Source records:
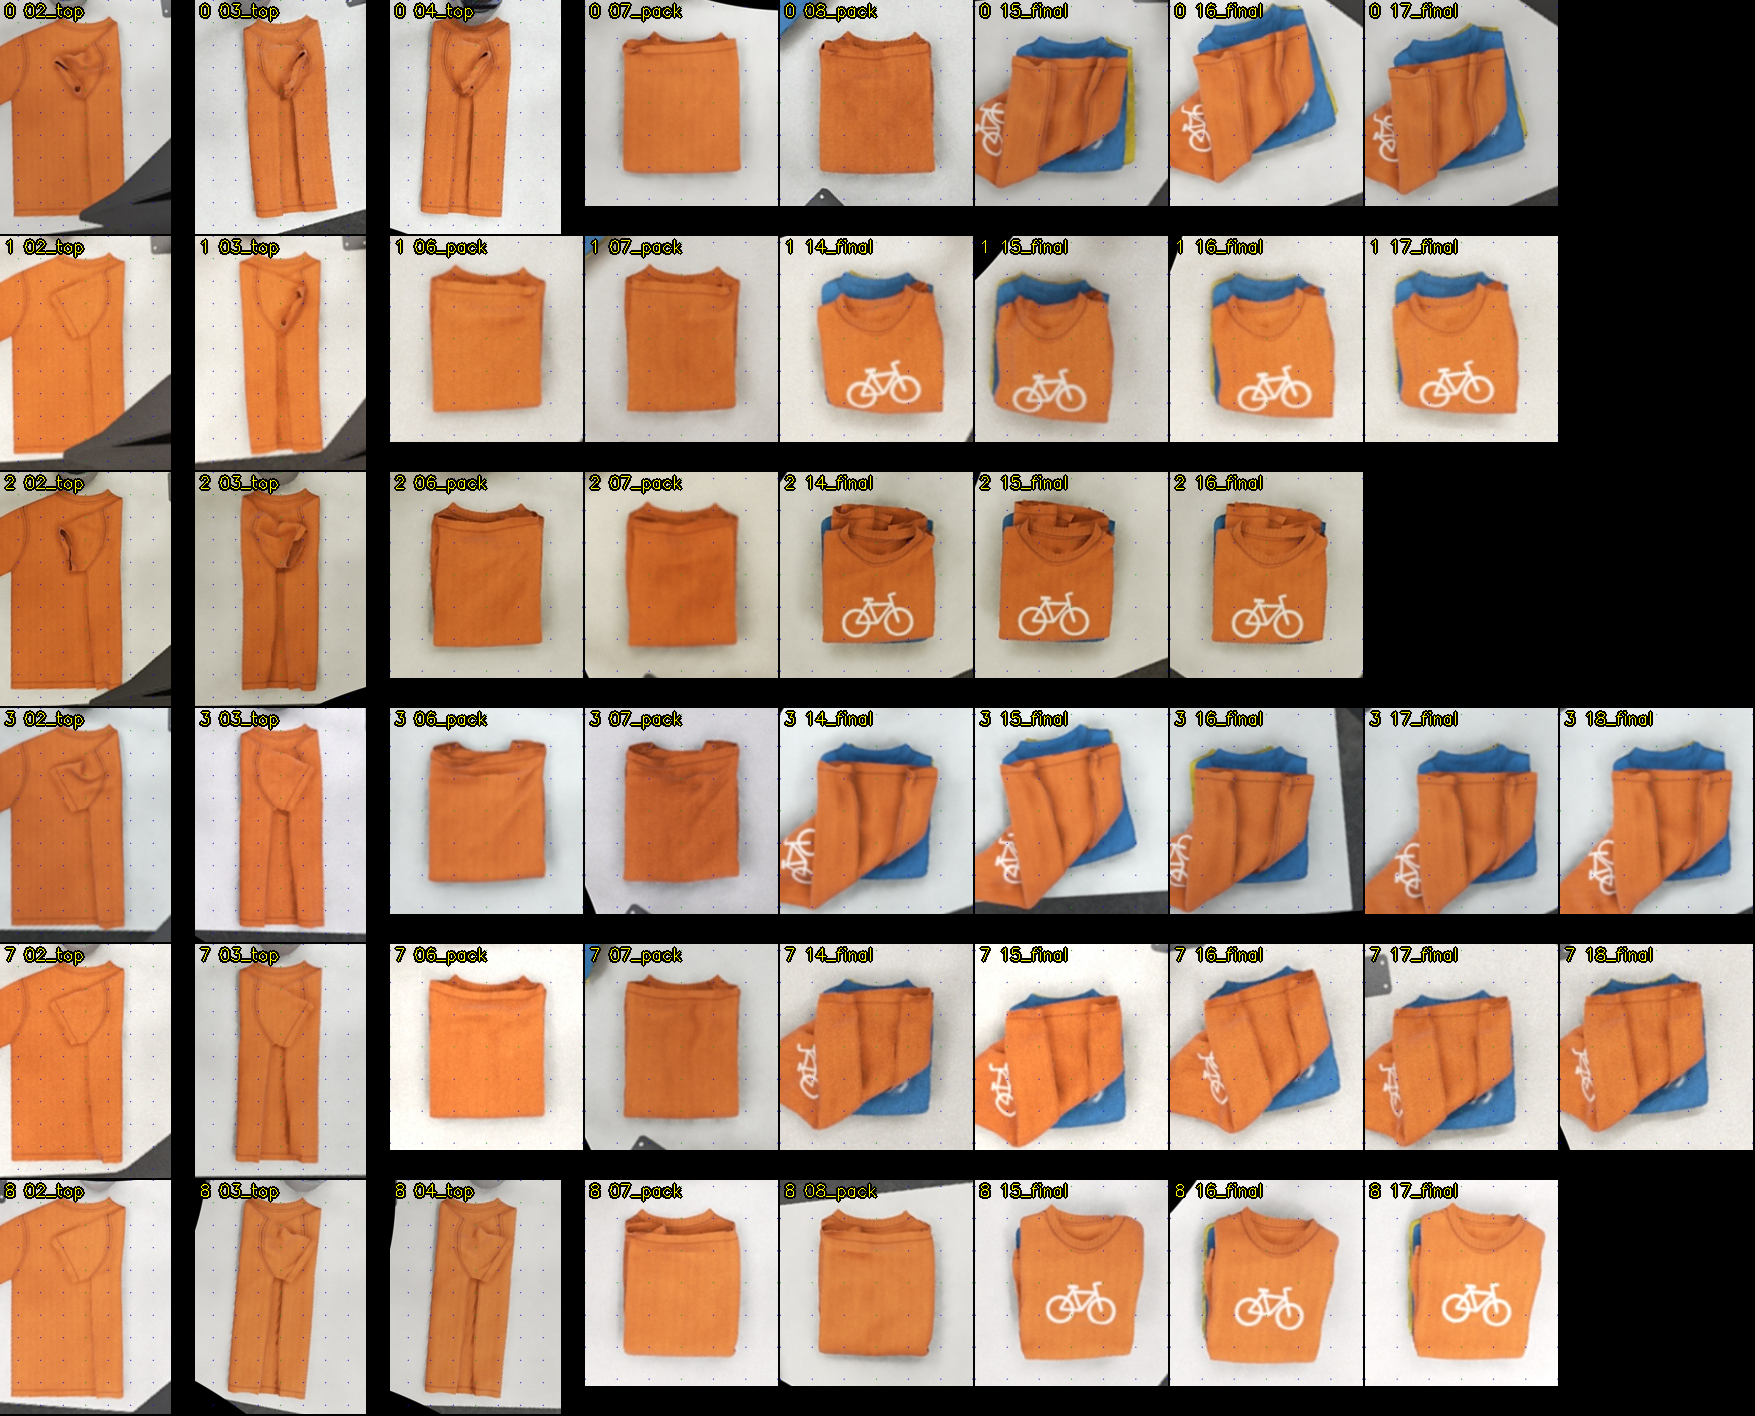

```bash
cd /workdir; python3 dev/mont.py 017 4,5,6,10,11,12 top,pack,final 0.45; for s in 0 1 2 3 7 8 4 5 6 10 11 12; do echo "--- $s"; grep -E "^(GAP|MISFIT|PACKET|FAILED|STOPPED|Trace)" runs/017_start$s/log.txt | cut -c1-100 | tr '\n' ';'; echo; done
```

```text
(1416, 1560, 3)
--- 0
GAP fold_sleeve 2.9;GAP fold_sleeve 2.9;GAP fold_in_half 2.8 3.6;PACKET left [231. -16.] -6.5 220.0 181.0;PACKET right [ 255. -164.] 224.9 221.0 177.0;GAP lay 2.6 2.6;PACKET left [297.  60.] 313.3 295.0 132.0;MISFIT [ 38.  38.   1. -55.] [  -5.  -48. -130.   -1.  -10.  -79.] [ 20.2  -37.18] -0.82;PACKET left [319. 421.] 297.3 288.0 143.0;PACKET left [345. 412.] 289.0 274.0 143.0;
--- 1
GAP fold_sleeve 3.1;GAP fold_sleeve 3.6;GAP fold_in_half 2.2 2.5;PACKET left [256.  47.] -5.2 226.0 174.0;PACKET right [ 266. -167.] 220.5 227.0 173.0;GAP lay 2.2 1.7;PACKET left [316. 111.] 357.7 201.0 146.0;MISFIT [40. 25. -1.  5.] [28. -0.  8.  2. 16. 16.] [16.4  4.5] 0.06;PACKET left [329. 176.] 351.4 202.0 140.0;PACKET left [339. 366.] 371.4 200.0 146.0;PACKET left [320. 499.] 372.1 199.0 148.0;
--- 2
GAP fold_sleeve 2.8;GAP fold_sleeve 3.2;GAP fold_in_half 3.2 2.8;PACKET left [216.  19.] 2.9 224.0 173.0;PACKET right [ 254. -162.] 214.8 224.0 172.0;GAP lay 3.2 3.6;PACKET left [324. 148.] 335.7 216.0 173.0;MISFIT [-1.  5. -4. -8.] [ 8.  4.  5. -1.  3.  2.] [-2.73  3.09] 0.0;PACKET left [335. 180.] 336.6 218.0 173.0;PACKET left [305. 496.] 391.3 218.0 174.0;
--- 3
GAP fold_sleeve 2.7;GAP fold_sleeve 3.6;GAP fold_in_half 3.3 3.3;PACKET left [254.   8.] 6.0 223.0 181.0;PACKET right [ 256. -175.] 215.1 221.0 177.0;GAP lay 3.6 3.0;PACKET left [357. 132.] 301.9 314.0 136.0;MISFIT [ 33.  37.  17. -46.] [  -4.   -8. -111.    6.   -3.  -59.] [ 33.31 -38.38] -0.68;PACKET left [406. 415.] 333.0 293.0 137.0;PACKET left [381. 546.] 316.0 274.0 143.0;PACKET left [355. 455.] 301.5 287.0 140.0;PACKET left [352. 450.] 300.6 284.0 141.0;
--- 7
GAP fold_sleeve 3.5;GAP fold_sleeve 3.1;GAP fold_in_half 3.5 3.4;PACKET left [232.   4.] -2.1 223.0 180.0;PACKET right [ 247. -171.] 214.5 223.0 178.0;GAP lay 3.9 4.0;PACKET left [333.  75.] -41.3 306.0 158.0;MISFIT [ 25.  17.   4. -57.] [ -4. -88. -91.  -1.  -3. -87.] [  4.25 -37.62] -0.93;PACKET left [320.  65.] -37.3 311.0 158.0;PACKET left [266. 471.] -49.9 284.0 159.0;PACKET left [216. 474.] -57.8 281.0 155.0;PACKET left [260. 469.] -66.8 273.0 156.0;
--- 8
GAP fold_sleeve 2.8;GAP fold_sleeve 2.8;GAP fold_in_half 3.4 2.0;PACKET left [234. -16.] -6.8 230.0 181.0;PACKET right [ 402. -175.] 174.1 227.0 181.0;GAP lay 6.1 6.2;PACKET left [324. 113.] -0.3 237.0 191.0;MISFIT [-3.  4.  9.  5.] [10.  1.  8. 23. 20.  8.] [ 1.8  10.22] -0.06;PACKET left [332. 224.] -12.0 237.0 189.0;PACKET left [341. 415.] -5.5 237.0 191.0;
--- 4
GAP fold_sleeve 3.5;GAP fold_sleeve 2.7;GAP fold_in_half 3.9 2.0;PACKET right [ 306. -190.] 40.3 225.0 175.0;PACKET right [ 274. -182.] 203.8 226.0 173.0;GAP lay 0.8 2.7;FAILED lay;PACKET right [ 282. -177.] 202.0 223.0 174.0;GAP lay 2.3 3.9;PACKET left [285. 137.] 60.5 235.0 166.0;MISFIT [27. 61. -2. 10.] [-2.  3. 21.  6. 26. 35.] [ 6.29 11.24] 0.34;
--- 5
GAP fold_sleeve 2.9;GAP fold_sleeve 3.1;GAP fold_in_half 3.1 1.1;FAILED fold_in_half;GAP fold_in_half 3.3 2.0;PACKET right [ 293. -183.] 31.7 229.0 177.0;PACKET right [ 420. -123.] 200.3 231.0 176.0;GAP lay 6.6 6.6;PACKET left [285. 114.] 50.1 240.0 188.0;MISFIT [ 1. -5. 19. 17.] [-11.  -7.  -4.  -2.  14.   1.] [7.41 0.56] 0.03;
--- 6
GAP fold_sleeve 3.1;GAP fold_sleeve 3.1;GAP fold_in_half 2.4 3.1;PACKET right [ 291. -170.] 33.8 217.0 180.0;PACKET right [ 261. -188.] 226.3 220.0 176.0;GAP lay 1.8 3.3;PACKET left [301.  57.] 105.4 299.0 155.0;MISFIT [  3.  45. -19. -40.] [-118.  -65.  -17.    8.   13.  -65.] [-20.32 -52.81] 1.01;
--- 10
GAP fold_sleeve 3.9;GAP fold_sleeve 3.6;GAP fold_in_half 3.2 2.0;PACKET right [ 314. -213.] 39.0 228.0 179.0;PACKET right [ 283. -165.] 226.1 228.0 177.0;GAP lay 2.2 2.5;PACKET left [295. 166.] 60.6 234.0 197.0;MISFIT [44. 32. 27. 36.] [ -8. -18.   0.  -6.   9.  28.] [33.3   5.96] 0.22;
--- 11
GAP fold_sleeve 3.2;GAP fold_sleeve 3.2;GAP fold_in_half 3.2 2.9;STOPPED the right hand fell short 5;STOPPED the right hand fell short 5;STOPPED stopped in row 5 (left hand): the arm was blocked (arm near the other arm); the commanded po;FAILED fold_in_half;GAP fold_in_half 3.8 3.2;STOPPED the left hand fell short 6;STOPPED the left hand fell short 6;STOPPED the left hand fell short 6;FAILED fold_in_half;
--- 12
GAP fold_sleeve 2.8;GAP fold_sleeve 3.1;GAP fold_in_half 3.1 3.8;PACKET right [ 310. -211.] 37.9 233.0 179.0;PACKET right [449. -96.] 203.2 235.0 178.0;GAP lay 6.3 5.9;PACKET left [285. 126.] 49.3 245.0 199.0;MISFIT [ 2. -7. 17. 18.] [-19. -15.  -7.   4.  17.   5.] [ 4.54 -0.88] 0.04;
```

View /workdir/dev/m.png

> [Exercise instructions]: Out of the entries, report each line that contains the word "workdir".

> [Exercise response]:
cd /workdir; python3 dev/mont.py 017 4,5,6,10,11,12 top,pack,final 0.45; for s in 0 1 2 3 7 8 4 5 6 10 11 12; do echo "--- $s"; grep -E "^(GAP|MISFIT|PACKET|FAILED|STOPPED|Trace)" runs/017_start$s/log.txt | cut -c1-100 | tr '\n' ';'; echo; done
View /workdir/dev/m.png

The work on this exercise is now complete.